On the Isle of South Uist in the Outer Hebrides, I sometimes hear the word Cailleach (sounds like kayak). It’s used to describe an older woman (not always flattering). The Celtic Goddess or Queen of Winter known as the Cailleach Bheur possessed mana, a presence or a sixth sense. She was also known as the Hag Queen. At first glance this may seem an unkind name, imaging a wizen, elderly woman. However, the word ‘hag’ comes from the Greek hagio meaning holy or saint. Another name associated with Cailleach is witch. The Anglo Saxon word witan means to know – inconsistent with the crazy witch burning phenomenon of 16th century Scotland when the church persecuted women, accusing them of having made a pact with the devil. A hag stone (a stone with holes in) was thought to be sacred; it brought luck and was purported to have healing properties. Sadly, a hag is no longer perceived so well in today’s society.
In Scotland, the Cailleach Bheur was the bearer of storms, frost, snow and winter, inhabiting the mountainous upland. She ruled over the cold, dark months and carried an iron hammer. The Cailleach Bheur is portrayed as elderly, with deathly pale blue skin and long frosted white hair. She was attended by deer and goats. Sir James Frazer, in The Golden Bough, mentions that the last corn cut at harvest is made into a corn dolly or Cailleach which was thought to have secret magical protective powers.

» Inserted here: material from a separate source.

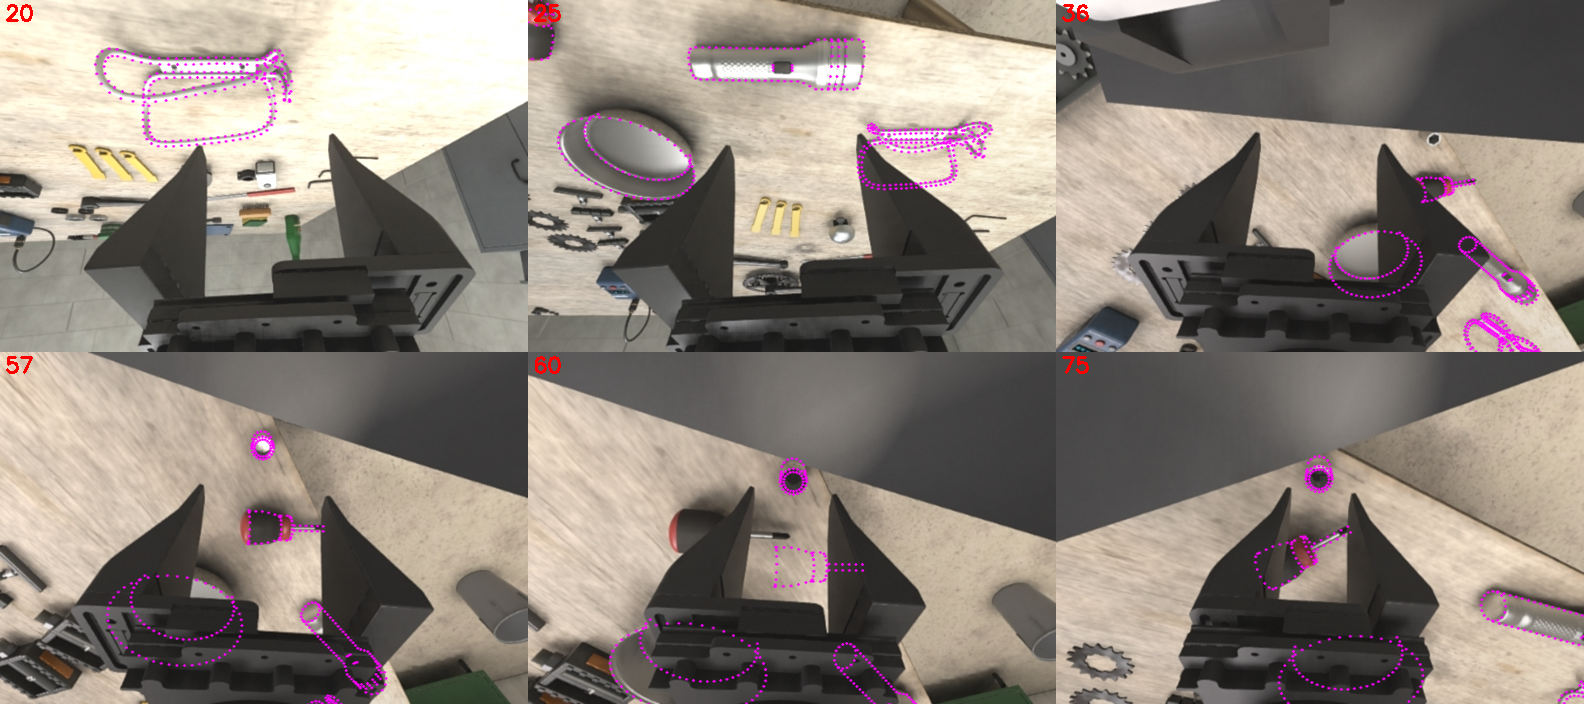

The cold season of the Cailleach Bheur, the transition from Autumn to Winter, takes place at the pre-Christian festival Samhain and Hallowe’en – the eve of Hallowtide. This period includes : All Hallows (October 31st), the Feast of All Saints or All Holy Ones (November 1st) and All Souls Day (November 2nd). Hallowe’en comes from the word hallowed or holy – as used in the Lord’s Prayer: Hallowed be thy name. All Saints Day is a major Church Feast Day and All Souls Day, a time to remember those who have died. A time to visit the graves of the faithful departed.
Eternal rest grant them, O Lord
And let perpetual light shine upon them. Amen
The theme continues to Armistice Day where we remember those who gave their lives in war conflict. Nature’s fields of poppies depict the blood of man.

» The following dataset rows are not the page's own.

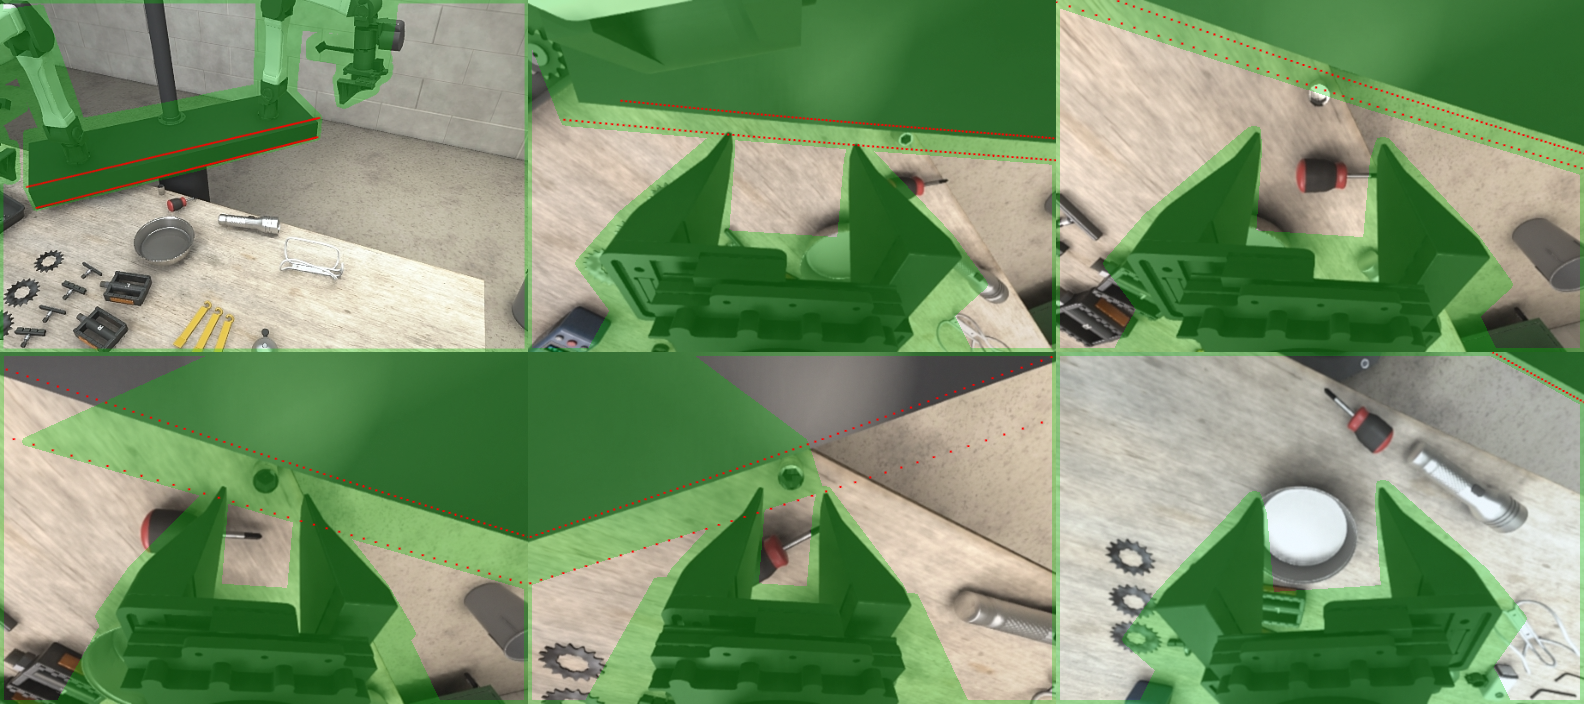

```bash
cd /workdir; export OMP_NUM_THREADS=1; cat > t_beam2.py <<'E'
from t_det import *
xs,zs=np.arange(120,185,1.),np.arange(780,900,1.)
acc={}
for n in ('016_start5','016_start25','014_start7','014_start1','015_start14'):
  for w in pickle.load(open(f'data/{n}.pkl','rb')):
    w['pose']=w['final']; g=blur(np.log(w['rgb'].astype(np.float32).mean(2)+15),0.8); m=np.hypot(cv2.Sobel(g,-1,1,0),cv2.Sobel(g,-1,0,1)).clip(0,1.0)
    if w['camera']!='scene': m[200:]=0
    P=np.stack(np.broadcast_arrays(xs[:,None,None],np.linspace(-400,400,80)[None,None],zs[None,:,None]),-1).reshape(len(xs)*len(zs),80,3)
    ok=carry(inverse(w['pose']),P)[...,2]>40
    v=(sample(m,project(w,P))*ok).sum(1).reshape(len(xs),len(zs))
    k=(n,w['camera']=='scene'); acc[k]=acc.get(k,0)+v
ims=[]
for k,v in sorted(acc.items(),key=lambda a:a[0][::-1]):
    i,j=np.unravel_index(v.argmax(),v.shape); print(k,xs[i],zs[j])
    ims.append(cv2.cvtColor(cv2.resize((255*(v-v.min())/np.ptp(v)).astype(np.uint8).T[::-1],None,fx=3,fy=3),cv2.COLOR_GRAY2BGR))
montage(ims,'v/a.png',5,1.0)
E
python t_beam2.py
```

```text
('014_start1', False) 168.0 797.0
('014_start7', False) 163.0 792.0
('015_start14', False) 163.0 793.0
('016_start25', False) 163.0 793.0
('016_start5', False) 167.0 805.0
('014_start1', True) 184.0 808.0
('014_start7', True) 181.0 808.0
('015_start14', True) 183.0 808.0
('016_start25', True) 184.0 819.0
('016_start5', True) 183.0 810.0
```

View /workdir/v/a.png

The Christian Gaels are painted as an innately spiritual bunch, who have happily hung on to folklore customs that others may consider Pagan in tradition. Less well known than Alexander Carmichael and possibly the first scholarly collector of published prayers, charms and blessings, was Alexander MacBain (1855 -1907). A native Gaelic speaker, MacBain believed that Gaelic society had been Christianized relatively recently and sought evidence in Gaelic charms – curiosities remembered from childhood or, at worst, superstitions associated with ‘the evil eye’. Carmichael’s Carmina Gadelica is a quintessential work of the Celtic Revival in Scotland, using charms and prayers gathered in the Outer Hebrides and Highlands. Carmichael reported Pagan survivors, but these are deeply knitted with Highland piety – a seeming mixture of rituals. Carmichael collected charms on Uist from 1864 -82. Whilst his Charm collecting was assiduous, on closer investigation, his folklore stories appear to have been gathered in a more ad hoc fashion. In one year his informants consisted of a meagre half dozen or so Islanders.
This said, when researching ‘Seaweed in the Kitchen’, I was enchanted by Carmichael’s inclusion of the of the Sea God Shony. He cites a tale concerning the God fearing people of Ness on the Isle of Lewis: In August each year, the guga hunters’ boats land in the Port of Ness after sailing to the island of Sula Sgeir to hunt for gannets. The Men of Ness have special permission to hunt the guga as a local delicacy.
From a culinary point of view Ness was already on my radar. Carmichael relied not on oral history but the text of the Gael, Martin Martin from Skye, in his book ‘A Description of the Western Islands of Scotland’. Writing in 1703, Martin describes a Hallowtide tradition that took place in St Malvay’s (St Moluag’s) Chapel in Ness. The men gathered, cups of ale in hand, to worship the sea god Seonaidh or Shony. One of the group was chosen to wade into the sea carrying his ale and chant:
Shony, I give you this cup of ale, hoping that you’ll be so kind as to send us plenty of sea-ware for enriching our ground for the ensuring year.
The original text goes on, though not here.